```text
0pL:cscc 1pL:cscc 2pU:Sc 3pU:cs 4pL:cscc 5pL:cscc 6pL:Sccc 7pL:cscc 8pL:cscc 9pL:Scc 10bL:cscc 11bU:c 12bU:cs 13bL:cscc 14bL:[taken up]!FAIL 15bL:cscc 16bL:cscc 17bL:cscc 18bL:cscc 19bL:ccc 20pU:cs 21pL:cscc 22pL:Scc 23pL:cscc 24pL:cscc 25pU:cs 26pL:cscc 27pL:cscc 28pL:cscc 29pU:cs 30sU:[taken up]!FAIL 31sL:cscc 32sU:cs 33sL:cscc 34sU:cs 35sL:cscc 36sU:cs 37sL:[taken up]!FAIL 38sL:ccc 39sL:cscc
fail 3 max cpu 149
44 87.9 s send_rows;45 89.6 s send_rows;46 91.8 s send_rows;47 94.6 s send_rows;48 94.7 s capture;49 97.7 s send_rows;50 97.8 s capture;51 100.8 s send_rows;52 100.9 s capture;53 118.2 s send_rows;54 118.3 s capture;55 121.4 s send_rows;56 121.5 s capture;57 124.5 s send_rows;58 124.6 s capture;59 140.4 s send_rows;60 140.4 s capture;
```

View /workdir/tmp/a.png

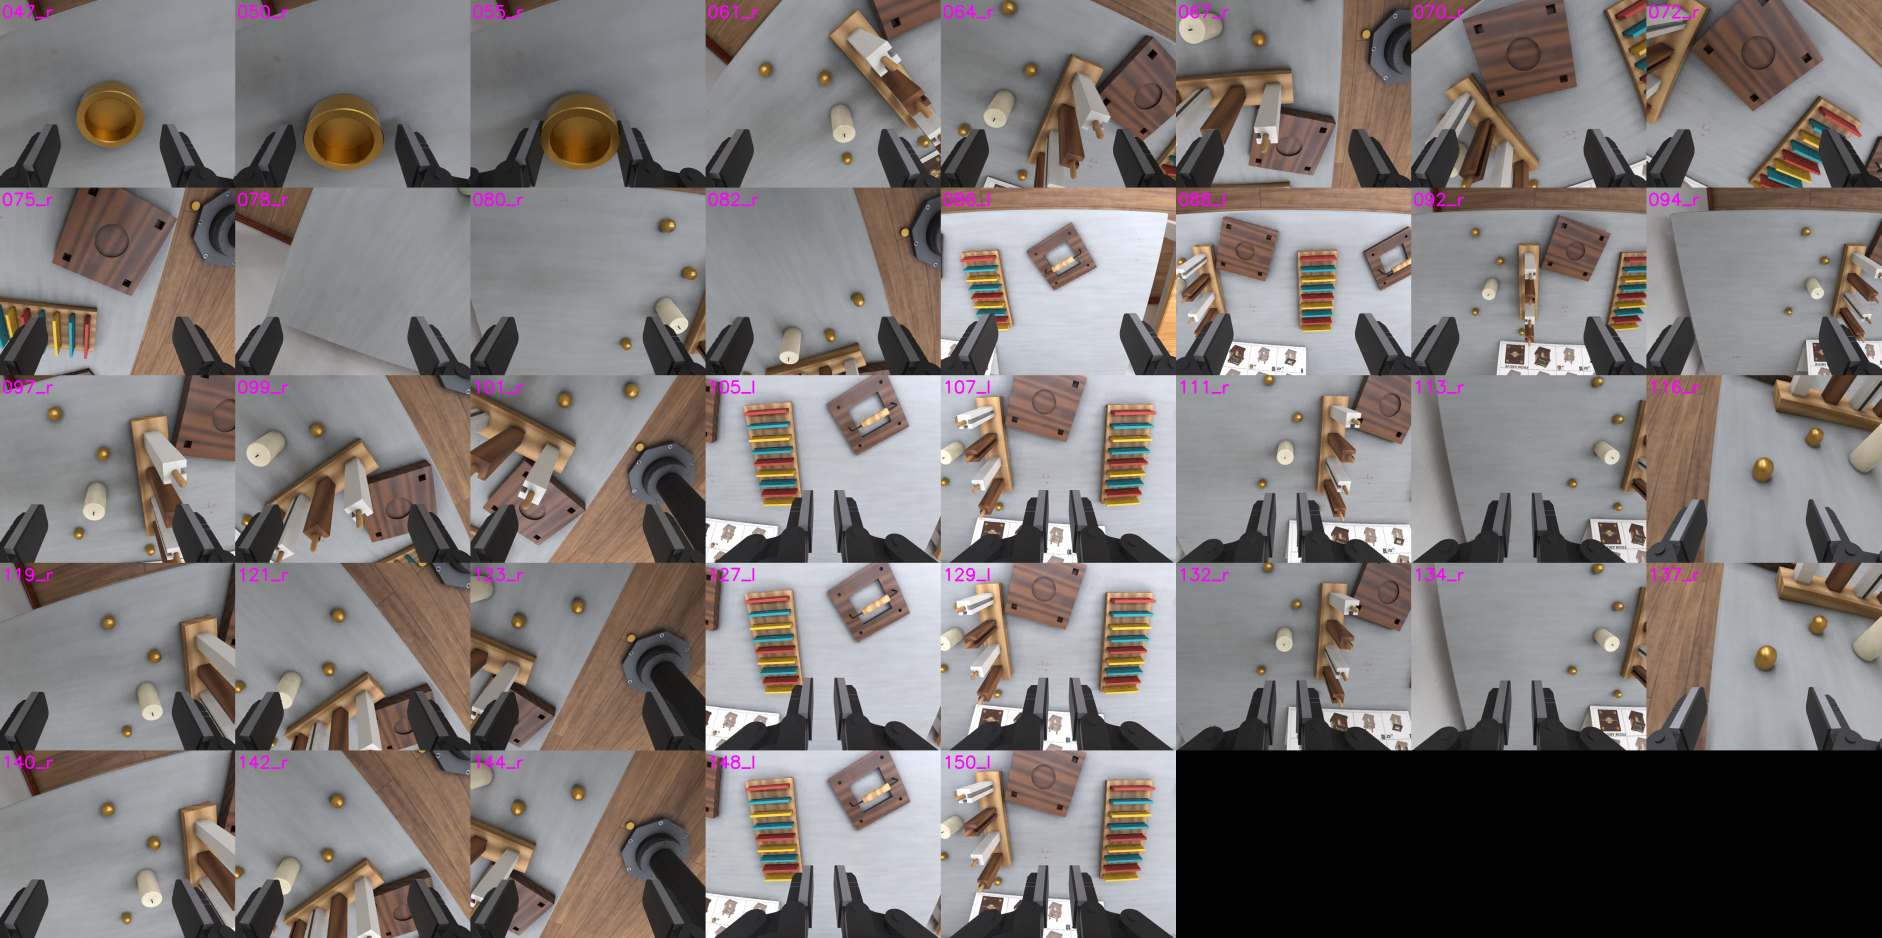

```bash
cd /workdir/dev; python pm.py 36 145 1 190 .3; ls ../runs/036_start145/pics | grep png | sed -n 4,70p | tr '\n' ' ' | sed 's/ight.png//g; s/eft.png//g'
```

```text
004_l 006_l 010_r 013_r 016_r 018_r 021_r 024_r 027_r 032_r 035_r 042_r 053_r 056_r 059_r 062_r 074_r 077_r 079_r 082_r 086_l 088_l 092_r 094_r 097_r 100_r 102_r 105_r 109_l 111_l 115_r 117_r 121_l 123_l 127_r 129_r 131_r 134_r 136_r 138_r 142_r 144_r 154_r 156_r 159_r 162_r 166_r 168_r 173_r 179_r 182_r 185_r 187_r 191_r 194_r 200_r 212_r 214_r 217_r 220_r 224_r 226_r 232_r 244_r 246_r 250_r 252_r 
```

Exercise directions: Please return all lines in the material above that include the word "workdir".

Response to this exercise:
View /workdir/tmp/a.png
cd /workdir/dev; python pm.py 36 145 1 190 .3; ls ../runs/036_start145/pics | grep png | sed -n 4,70p | tr '\n' ' ' | sed 's/ight.png//g; s/eft.png//g'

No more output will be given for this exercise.